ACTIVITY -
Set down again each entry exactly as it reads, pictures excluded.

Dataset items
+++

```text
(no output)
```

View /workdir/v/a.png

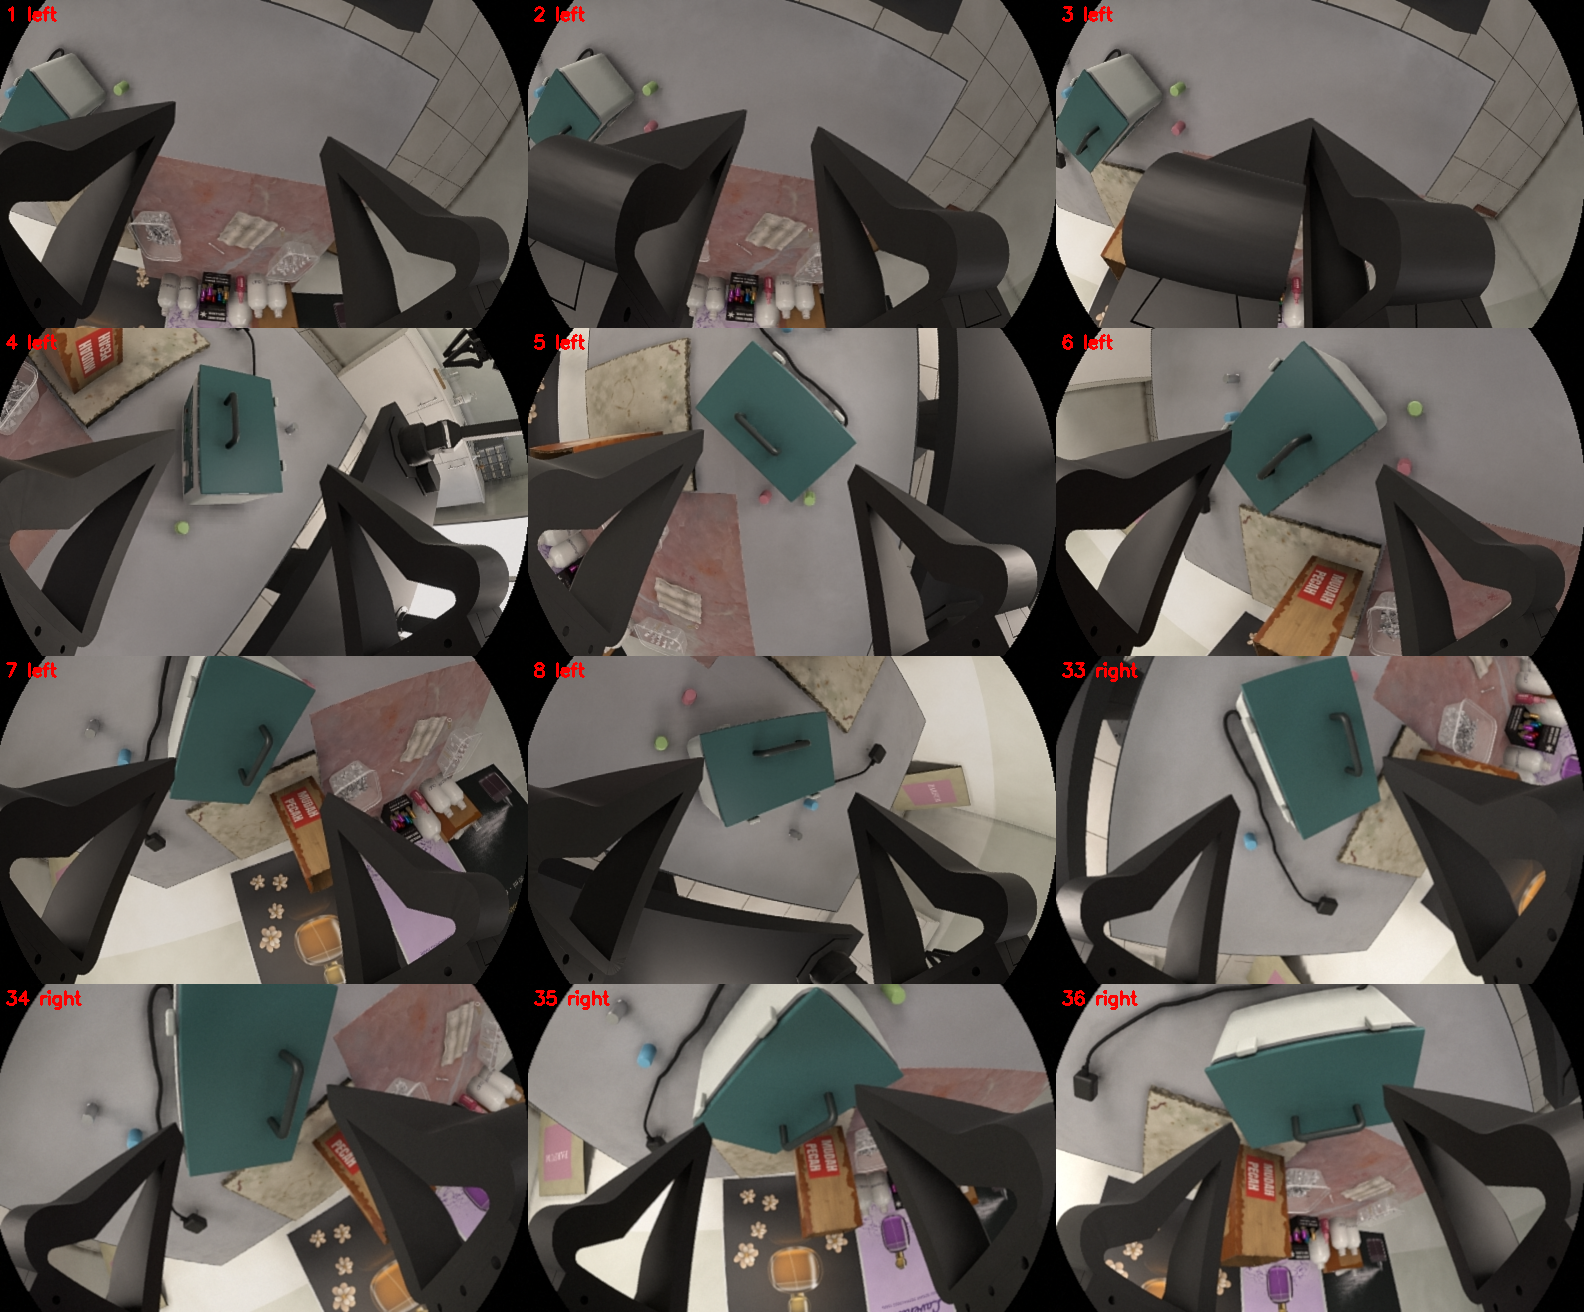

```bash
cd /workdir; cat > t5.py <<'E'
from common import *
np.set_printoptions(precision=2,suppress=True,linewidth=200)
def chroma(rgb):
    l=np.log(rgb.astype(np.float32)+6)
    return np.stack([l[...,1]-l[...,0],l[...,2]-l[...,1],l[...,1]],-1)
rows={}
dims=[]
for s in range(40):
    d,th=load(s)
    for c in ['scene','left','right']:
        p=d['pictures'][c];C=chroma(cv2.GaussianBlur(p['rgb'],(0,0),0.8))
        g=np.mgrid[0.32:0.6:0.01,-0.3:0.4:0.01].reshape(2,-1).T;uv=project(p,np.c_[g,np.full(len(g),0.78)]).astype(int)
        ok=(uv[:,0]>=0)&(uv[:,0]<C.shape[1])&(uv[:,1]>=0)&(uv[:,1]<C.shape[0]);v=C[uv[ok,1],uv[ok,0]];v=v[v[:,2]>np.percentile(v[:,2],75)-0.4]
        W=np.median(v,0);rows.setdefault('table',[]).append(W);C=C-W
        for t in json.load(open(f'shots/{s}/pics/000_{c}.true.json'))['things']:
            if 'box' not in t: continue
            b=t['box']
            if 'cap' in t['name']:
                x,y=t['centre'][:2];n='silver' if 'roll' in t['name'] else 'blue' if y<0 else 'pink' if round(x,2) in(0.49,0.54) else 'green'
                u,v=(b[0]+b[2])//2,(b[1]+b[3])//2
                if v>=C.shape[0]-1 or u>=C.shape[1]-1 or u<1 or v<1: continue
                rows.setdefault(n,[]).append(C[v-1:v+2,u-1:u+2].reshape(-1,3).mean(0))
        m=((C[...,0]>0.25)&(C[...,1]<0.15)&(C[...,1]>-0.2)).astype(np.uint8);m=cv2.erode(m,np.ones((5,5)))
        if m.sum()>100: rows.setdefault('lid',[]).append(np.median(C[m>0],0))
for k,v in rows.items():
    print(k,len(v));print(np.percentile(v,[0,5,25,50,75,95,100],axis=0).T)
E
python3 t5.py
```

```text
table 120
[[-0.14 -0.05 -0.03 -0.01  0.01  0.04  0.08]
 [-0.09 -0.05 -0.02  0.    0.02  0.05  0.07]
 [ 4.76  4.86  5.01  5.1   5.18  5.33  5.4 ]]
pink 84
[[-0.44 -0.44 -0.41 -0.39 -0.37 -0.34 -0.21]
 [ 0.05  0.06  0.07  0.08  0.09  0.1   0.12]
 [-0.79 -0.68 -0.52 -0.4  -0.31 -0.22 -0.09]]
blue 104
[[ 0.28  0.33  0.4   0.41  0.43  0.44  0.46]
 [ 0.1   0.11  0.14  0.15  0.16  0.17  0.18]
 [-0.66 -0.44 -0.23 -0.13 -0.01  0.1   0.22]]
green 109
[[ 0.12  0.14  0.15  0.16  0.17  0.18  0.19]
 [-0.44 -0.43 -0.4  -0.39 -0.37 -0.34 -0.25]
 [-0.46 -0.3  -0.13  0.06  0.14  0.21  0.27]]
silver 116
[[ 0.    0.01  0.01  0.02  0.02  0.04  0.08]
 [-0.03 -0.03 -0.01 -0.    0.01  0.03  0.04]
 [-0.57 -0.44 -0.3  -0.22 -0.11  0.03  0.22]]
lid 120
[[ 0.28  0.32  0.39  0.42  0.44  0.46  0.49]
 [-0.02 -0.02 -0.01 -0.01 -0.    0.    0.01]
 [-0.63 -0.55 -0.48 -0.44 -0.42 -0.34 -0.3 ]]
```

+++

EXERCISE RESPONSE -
```text
(no output)
```

View /workdir/v/a.png


```bash
cd /workdir; cat > t5.py <<'E'
from common import *
np.set_printoptions(precision=2,suppress=True,linewidth=200)
def chroma(rgb):
    l=np.log(rgb.astype(np.float32)+6)
    return np.stack([l[...,1]-l[...,0],l[...,2]-l[...,1],l[...,1]],-1)
rows={}
dims=[]
for s in range(40):
    d,th=load(s)
    for c in ['scene','left','right']:
        p=d['pictures'][c];C=chroma(cv2.GaussianBlur(p['rgb'],(0,0),0.8))
        g=np.mgrid[0.32:0.6:0.01,-0.3:0.4:0.01].reshape(2,-1).T;uv=project(p,np.c_[g,np.full(len(g),0.78)]).astype(int)
        ok=(uv[:,0]>=0)&(uv[:,0]<C.shape[1])&(uv[:,1]>=0)&(uv[:,1]<C.shape[0]);v=C[uv[ok,1],uv[ok,0]];v=v[v[:,2]>np.percentile(v[:,2],75)-0.4]
        W=np.median(v,0);rows.setdefault('table',[]).append(W);C=C-W
        for t in json.load(open(f'shots/{s}/pics/000_{c}.true.json'))['things']:
            if 'box' not in t: continue
            b=t['box']
            if 'cap' in t['name']:
                x,y=t['centre'][:2];n='silver' if 'roll' in t['name'] else 'blue' if y<0 else 'pink' if round(x,2) in(0.49,0.54) else 'green'
                u,v=(b[0]+b[2])//2,(b[1]+b[3])//2
                if v>=C.shape[0]-1 or u>=C.shape[1]-1 or u<1 or v<1: continue
                rows.setdefault(n,[]).append(C[v-1:v+2,u-1:u+2].reshape(-1,3).mean(0))
        m=((C[...,0]>0.25)&(C[...,1]<0.15)&(C[...,1]>-0.2)).astype(np.uint8);m=cv2.erode(m,np.ones((5,5)))
        if m.sum()>100: rows.setdefault('lid',[]).append(np.median(C[m>0],0))
for k,v in rows.items():
    print(k,len(v));print(np.percentile(v,[0,5,25,50,75,95,100],axis=0).T)
E
python3 t5.py
```

```text
table 120
[[-0.14 -0.05 -0.03 -0.01  0.01  0.04  0.08]
 [-0.09 -0.05 -0.02  0.    0.02  0.05  0.07]
 [ 4.76  4.86  5.01  5.1   5.18  5.33  5.4 ]]
pink 84
[[-0.44 -0.44 -0.41 -0.39 -0.37 -0.34 -0.21]
 [ 0.05  0.06  0.07  0.08  0.09  0.1   0.12]
 [-0.79 -0.68 -0.52 -0.4  -0.31 -0.22 -0.09]]
blue 104
[[ 0.28  0.33  0.4   0.41  0.43  0.44  0.46]
 [ 0.1   0.11  0.14  0.15  0.16  0.17  0.18]
 [-0.66 -0.44 -0.23 -0.13 -0.01  0.1   0.22]]
green 109
[[ 0.12  0.14  0.15  0.16  0.17  0.18  0.19]
 [-0.44 -0.43 -0.4  -0.39 -0.37 -0.34 -0.25]
 [-0.46 -0.3  -0.13  0.06  0.14  0.21  0.27]]
silver 116
[[ 0.    0.01  0.01  0.02  0.02  0.04  0.08]
 [-0.03 -0.03 -0.01 -0.    0.01  0.03  0.04]
 [-0.57 -0.44 -0.3  -0.22 -0.11  0.03  0.22]]
lid 120
[[ 0.28  0.32  0.39  0.42  0.44  0.46  0.49]
 [-0.02 -0.02 -0.01 -0.01 -0.    0.    0.01]
 [-0.63 -0.55 -0.48 -0.44 -0.42 -0.34 -0.3 ]]
```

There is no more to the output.